ESTOY TAN CANSADA, tan dolorida, tan confusa; me he puesto de pie, pero no soy capaz de moverme ni de comprender qué voy a hacer con los tres de ahí dentro.
Entonces veo la silueta de alguien subiendo. Stian. Respiro, cuento en mi fuero interno. 1001, 1002, 1003. Cuando llego a 1020, me alcanza.
—Stian —digo.
Entonces las rodillas no me aguantan más, se me doblan y caigo hacia delante. Stian permanece junto a mí, me sostiene, como aquella vez que me tambaleé en la plaza enfrente al Palacio Real.
—Tranquila, tranquila —dice, y me coloca una mano alrededor de la cabeza y se la acerca al pecho—. Ya está. Ya pasó.
Rodea mi cuerpo con el otro brazo.
—¡Ay! —se me escapa un gemido.
Me suelta, me examina detenidamente.
—¿Estás herida? ¿Qué ha pasado?
—Me caí dentro de una grieta —digo sollozando—. Creo que me he roto algunas costillas y que tengo un esguince, pero conseguí salir. Y al final los encontré. Están dentro.
Señalo con la cabeza hacia la choza de piedra. Él frunce el ceño.
—¿Se los había llevado tu madre?
—Sí, de alguna forma —digo—. Es un poco complicado.
Le ofrezco una versión abreviada.
—De acuerdo —dice él—. Vamos a sacarlos de ahí.
Miro el reloj. Quedan veinte minutos. De alguna forma, lo hemos conseguido, los hemos encontrado. A pesar de todo.
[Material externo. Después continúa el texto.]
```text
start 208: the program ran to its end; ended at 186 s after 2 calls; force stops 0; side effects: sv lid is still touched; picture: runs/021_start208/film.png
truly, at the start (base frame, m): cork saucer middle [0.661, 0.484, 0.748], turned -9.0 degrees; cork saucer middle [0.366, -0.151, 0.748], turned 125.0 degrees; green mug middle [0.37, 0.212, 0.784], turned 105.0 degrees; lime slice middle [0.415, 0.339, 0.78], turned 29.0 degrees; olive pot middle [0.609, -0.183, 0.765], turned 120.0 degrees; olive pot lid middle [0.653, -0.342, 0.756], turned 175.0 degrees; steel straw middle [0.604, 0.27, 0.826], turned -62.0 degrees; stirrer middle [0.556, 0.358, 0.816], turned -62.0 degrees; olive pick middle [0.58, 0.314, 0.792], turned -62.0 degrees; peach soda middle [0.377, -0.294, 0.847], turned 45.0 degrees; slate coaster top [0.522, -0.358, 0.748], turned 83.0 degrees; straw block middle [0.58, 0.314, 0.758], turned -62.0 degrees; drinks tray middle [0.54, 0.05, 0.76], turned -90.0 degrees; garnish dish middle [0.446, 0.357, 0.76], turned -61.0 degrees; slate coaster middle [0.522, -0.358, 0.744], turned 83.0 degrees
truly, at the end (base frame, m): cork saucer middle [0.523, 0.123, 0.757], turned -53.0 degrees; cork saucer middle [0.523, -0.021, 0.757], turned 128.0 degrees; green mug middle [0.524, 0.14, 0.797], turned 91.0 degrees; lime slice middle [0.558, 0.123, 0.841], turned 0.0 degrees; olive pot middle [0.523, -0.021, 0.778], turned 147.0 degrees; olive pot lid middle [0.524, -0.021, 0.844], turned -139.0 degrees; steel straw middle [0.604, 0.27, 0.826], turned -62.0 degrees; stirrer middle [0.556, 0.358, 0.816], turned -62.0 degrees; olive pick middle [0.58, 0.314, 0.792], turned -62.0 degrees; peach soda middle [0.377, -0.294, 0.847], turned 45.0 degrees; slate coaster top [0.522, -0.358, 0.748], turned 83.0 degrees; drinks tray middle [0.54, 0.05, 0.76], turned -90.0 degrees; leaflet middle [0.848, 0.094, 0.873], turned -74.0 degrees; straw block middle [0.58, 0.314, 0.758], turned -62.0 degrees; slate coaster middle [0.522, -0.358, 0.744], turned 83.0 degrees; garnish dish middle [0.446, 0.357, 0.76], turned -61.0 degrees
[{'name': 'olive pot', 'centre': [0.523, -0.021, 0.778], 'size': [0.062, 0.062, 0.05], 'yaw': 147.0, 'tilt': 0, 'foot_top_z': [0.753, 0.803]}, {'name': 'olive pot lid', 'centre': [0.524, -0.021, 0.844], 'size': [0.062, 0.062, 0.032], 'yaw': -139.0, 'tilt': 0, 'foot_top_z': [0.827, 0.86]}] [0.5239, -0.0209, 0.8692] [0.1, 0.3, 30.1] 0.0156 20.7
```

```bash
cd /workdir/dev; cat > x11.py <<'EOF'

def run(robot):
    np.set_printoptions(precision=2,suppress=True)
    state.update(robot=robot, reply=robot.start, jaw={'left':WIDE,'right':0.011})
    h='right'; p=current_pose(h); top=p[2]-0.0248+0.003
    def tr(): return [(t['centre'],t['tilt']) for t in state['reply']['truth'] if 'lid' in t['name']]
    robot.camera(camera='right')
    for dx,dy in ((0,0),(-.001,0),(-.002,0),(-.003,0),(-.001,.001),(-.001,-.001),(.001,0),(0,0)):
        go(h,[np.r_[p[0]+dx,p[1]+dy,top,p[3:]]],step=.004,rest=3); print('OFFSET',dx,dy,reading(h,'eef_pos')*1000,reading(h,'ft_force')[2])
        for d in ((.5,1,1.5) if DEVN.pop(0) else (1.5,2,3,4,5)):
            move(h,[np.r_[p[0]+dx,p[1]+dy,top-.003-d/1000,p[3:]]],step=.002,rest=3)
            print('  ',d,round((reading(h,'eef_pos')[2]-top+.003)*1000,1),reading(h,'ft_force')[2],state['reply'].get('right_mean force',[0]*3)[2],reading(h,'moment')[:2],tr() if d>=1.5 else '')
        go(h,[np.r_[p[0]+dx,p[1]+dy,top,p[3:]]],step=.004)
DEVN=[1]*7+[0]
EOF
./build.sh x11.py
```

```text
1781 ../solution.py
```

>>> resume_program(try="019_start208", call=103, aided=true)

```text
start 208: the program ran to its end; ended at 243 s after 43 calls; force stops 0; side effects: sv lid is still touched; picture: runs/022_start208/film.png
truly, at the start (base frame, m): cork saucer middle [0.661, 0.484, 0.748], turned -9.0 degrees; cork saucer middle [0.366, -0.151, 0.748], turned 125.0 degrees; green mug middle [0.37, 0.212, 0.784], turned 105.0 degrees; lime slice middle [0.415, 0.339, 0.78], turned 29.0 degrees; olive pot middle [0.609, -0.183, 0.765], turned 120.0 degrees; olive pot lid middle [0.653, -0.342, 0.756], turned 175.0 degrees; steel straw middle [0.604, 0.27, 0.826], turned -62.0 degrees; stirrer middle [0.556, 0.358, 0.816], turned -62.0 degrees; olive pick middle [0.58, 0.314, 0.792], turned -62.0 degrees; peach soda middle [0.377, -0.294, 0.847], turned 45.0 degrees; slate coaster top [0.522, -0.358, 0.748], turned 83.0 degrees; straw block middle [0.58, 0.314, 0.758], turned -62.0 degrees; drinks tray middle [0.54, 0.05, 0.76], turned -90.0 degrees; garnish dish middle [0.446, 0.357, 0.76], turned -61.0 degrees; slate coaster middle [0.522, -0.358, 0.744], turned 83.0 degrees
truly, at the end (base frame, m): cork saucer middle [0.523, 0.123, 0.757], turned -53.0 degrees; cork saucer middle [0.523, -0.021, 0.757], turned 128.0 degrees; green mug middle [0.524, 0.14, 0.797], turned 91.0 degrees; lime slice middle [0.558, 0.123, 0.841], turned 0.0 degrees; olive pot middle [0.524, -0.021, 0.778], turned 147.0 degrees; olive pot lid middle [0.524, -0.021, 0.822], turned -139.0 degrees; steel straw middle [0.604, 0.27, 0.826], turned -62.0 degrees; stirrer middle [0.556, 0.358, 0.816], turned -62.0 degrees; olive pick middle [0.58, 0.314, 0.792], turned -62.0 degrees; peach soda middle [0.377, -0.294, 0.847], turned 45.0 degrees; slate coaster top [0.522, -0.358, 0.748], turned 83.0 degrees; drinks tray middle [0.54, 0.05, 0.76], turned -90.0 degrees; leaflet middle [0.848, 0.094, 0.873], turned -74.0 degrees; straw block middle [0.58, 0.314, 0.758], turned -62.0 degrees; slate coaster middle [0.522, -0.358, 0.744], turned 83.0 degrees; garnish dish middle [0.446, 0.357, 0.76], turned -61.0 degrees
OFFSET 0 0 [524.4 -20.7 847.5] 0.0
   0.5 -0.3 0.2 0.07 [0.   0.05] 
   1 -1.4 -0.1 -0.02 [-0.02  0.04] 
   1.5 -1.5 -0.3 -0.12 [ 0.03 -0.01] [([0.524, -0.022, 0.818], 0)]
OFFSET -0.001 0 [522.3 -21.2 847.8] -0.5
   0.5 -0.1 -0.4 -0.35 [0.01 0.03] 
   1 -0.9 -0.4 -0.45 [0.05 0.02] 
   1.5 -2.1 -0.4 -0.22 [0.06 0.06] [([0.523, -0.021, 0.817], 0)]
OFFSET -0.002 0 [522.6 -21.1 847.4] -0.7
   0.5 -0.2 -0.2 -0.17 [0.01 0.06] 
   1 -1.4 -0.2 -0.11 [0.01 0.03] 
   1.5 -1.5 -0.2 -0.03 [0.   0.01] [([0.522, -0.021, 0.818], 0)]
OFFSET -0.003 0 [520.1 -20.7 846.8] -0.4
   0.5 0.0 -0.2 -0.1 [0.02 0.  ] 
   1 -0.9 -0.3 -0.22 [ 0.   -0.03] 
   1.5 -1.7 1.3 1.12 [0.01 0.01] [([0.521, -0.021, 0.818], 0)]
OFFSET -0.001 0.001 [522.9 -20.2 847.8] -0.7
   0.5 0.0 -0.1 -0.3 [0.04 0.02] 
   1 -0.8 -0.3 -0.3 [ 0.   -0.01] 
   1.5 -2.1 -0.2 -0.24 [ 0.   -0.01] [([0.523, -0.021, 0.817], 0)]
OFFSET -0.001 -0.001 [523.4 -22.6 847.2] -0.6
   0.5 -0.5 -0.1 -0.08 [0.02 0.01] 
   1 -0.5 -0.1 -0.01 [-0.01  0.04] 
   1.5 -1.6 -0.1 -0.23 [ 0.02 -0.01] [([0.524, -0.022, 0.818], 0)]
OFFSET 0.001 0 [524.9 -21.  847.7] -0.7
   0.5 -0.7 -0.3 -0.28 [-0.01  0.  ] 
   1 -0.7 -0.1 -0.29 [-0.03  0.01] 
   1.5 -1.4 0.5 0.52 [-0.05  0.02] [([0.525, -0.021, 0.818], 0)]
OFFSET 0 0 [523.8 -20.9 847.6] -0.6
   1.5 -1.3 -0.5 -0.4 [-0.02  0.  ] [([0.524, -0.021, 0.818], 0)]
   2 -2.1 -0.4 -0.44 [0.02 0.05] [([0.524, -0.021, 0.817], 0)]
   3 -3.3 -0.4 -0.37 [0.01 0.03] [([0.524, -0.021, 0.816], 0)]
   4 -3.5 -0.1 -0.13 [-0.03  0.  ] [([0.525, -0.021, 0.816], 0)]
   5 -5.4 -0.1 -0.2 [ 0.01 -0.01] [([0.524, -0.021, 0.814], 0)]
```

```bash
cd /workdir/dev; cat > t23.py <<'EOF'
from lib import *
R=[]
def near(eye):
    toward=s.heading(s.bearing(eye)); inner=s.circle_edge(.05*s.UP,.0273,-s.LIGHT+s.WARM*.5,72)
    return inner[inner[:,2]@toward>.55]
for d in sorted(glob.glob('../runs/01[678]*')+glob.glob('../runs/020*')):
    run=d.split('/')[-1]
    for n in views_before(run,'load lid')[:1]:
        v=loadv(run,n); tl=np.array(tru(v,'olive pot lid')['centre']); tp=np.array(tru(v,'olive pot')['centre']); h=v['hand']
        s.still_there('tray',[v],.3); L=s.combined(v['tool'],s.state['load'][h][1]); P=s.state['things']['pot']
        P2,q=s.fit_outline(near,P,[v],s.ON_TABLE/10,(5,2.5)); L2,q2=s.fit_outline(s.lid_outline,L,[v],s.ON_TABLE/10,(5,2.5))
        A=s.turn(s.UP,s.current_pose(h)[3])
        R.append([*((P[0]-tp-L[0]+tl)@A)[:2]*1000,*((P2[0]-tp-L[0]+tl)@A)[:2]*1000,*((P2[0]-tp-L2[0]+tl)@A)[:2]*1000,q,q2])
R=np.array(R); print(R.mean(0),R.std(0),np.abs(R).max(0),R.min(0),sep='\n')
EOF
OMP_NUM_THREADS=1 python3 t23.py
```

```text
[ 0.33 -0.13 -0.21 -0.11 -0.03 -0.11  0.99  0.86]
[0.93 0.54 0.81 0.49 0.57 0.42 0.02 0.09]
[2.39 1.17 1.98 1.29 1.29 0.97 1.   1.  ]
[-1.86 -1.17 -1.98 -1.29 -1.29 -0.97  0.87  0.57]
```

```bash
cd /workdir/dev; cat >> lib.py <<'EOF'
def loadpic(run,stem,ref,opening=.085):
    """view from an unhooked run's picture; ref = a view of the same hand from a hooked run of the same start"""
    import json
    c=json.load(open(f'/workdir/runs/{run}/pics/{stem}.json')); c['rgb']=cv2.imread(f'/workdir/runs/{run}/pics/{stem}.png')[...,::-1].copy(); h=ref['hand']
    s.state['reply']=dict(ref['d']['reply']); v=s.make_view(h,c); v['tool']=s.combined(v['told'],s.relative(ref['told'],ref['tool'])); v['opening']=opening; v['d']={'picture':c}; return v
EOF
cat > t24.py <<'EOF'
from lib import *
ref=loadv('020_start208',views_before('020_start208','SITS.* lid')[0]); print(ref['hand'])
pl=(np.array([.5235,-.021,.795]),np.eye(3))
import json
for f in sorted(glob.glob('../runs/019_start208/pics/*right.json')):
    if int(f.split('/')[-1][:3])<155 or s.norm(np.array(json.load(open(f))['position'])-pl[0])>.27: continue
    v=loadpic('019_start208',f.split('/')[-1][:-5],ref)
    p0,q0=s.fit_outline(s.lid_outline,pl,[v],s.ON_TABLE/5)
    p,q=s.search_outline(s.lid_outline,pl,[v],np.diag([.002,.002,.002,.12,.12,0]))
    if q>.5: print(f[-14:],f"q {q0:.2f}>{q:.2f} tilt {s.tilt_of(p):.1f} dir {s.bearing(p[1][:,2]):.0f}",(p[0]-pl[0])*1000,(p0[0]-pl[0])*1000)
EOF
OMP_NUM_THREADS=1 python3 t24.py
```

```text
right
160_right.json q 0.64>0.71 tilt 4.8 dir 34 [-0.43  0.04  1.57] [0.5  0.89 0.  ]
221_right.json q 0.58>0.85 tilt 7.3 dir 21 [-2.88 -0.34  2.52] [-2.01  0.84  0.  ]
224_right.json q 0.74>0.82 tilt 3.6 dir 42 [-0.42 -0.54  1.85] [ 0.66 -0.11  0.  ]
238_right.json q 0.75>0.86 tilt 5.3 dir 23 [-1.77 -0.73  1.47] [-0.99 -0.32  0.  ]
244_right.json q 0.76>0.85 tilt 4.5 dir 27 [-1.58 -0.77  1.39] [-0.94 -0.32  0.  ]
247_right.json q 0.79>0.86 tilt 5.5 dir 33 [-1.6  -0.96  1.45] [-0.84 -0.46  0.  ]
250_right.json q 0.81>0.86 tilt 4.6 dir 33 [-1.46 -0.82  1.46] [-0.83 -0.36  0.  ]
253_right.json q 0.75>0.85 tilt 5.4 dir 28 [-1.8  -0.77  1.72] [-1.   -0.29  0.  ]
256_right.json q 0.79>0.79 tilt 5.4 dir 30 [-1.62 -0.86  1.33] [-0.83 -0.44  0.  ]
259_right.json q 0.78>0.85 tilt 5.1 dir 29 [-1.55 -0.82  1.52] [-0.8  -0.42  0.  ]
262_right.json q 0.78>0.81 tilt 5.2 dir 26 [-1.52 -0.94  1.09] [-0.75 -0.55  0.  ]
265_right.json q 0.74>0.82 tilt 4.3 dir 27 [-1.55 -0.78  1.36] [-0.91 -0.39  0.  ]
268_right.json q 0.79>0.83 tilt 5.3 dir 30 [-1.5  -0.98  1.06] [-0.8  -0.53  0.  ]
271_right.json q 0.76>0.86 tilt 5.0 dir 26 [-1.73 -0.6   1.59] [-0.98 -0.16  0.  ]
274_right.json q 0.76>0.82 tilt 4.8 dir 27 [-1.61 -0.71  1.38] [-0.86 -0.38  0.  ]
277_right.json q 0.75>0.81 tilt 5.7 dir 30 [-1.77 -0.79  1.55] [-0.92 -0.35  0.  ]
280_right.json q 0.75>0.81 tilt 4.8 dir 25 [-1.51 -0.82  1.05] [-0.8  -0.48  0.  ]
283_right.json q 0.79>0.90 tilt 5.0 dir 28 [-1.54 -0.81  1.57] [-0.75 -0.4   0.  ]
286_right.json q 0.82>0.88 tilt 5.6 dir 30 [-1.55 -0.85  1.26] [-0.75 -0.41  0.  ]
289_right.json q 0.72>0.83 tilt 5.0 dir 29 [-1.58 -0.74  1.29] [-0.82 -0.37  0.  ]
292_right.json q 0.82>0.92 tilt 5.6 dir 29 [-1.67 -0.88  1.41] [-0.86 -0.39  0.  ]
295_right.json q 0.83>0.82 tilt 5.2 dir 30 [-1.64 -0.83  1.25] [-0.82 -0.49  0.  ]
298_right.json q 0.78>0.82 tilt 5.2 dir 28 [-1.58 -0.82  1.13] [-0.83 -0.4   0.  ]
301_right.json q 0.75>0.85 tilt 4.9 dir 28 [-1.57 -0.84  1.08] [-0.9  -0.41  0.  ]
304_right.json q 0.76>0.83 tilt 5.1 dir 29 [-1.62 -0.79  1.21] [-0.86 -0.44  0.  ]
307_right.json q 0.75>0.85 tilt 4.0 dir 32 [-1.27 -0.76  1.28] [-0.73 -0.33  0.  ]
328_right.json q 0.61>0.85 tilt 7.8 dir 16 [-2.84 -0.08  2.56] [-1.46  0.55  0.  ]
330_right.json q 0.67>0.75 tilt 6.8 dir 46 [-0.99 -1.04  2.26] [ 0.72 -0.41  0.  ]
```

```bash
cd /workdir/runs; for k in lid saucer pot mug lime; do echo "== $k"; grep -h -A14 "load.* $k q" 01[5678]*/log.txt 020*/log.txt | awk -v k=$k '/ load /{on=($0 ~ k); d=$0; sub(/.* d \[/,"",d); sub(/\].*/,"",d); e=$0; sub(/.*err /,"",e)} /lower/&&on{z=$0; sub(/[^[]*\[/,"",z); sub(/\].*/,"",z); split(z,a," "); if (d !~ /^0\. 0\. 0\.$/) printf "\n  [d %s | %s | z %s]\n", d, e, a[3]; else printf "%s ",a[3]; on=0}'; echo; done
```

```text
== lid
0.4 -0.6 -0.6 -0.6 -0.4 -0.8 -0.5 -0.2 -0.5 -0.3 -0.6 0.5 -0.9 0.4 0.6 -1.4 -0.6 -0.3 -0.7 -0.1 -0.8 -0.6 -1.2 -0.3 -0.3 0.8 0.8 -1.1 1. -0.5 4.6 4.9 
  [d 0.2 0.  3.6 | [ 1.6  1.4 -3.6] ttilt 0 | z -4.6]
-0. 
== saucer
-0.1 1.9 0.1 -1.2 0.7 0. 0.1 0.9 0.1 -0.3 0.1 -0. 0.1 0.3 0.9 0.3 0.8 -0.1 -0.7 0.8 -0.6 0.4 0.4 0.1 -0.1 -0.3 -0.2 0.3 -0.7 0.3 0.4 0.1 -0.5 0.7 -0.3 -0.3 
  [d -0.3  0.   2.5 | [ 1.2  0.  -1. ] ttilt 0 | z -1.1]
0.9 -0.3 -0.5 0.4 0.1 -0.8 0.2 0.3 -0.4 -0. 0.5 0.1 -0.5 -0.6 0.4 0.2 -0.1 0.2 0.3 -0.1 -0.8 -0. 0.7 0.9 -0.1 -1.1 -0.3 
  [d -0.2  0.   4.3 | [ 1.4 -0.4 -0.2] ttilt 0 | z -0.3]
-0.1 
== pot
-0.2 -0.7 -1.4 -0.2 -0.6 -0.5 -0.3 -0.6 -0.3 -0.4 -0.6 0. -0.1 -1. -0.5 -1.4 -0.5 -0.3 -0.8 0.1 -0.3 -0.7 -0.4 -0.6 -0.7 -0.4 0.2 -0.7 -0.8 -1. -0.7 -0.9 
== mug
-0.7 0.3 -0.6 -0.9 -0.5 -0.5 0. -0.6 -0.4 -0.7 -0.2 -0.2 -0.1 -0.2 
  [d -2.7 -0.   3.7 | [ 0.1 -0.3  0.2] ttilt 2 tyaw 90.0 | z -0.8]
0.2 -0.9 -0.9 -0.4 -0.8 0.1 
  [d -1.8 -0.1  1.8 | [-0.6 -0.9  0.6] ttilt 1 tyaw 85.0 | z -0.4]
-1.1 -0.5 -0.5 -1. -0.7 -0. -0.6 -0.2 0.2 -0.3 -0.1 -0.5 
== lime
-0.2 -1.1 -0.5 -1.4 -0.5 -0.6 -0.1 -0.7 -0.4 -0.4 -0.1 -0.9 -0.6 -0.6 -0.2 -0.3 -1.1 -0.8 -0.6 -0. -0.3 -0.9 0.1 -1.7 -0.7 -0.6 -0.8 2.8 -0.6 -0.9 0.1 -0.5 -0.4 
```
Él retira la tranca, abre la puerta. Yo no me atrevo a mirar dentro, pues ahora caigo en la cuenta de que los he dejado a los tres a solas durante muchos minutos, sin vigilancia. Todo el rato ha reinado el más completo silencio en el interior. Mi madre puede haberles hecho cualquier cosa a los niños.